The city’s response to these verdicts may be to stop chasing suspected criminals:

Teeuwissen said he is concerned about the way judges have been treating these cases. Such large awards against the city may force the Jackson Police Department to abandon pursuits because the city cannot afford it, he said.

And that could hamper the city's ability to fight crime, he said.

"If these cases are upheld we are heading to a point where you can't have a pursuit in an urban area. If that is the case you can imagine the effect it will have on crime," he said. "You may have to tell your officers, 'We don't want you thinking in the field and making split-second decisions on whether this suspect is worth pursuing.' "

 

I don’t have the answer to this dilemma. The police need to be able to pursue suspects, but pursuits need to be carried out in a way where innocent bystanders are not injured. 

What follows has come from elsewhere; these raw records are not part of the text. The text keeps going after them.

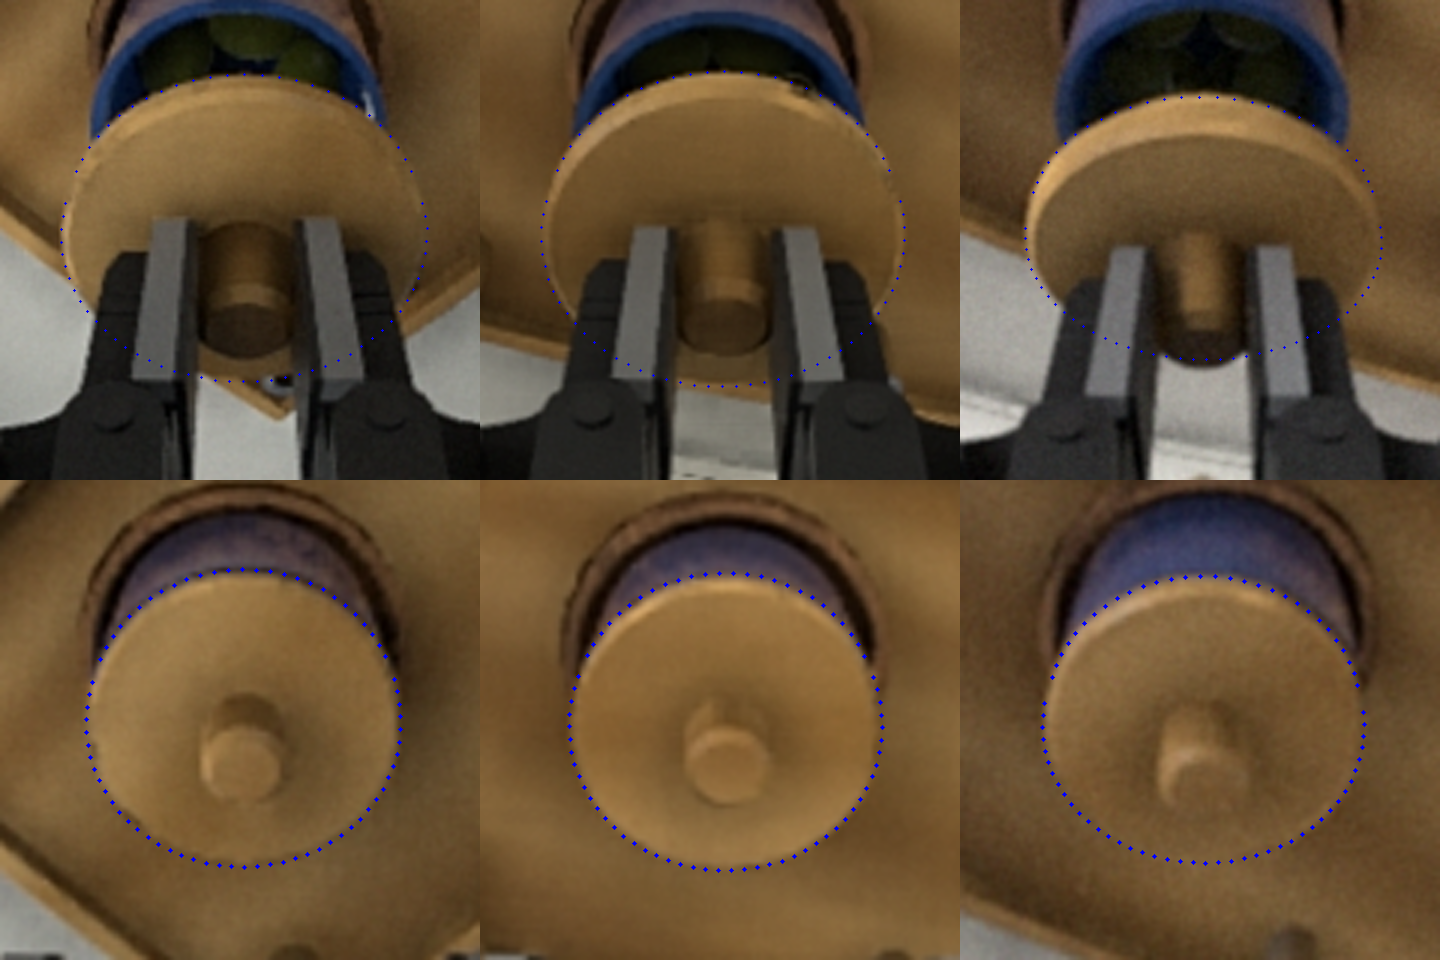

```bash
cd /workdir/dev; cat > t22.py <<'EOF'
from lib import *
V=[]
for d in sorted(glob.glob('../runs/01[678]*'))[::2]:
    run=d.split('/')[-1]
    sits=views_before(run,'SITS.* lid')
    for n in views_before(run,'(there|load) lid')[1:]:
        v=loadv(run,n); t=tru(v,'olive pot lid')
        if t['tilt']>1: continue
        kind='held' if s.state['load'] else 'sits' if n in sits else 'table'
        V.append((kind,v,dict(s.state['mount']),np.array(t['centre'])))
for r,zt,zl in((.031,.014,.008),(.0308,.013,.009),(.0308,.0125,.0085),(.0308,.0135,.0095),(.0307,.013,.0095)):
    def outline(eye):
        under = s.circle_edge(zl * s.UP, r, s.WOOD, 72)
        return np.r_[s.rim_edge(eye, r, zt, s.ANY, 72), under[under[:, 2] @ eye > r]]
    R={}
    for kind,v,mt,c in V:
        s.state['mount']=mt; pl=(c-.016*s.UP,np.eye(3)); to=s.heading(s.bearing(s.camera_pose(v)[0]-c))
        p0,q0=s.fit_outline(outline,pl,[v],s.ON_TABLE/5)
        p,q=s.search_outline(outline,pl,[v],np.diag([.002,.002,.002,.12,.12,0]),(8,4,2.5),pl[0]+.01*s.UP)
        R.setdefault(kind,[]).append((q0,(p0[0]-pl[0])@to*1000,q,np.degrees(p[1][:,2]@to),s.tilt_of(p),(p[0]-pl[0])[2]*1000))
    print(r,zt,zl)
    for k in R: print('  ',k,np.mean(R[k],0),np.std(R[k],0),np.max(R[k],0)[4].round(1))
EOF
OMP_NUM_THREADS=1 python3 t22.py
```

Mississippi Supreme Court Rules that Tort Claims Act Notice Requirement Not Jurisdictional and Can be Waived

The Mississippi Supreme Court issued a significant opinion today in Stuart v. UMC. The case was an appeal from a summary judgment in favor of UMC for failure to comply with the Mississippi Tort Claims Act pre-suit notice requirement. The plaintiff did provide notice before filing suit and it appears that UMC argued that the plaintiff filed suit too soon after giving notice. The Court of Appeals had affirmed the trial court. The plaintiff argued that UMC waived the notice defense by actively participating in the litigation of the case for 2 1/2 years before filing a motion for summary judgment on the issue. A unanimous Court agreed in an opinion written by Justice Graves. Justice Randolph wrote a concurring opinion.

The opinion states: 

At no point throughout the trial and appellate processes has UMMC provided an explanation for why it waited for two-and-a-half years from the filing of the complaint to actually pursue a defense that was available to it from the moment Stuart filed the complaint. Waiting for that length of time and doing nothing to prevent the case from proceeding is unreasonable and inexcusable. Furthermore, UMMC participated in discovery matters during that time. We find that UMMC’s participation in this lawsuit and its failure to raise Stuart’s noncompliance with the ninety-day-notice requirement until two-and-a-half years later constitute waiver of that defense.

The Court also rejected UMC's argument that the notice requirements are jurisdictional and overruled a line of cases that held otherwise. The Court reasoned that the notice requirements are substantive requirements like the statute of limitations and not a jurisdictional requirement. As such, it can be waived and was in this case. The Plaintiff's lawyers were Will Raiford and John Cocke from Merkel and Cocke in Clarksdale, who are now heros to plaintiff lawyers around the state.

This is yet another in a growing line of cases in which the Court holds that a defendant's delay in pursuing an affirmative defense constitutes a waiver of the defense. The Court has recognized a waiver in asserting motions to compel arbitration and other affirmative matters. The bottom line appears to be that a defendant who delays must explain a reason for a delay, such as that aspects of the defense were being developed in discovery.Of course, there is not much of an explanation for not filing a motion based on alleged defects in the notice provided under the MCTA.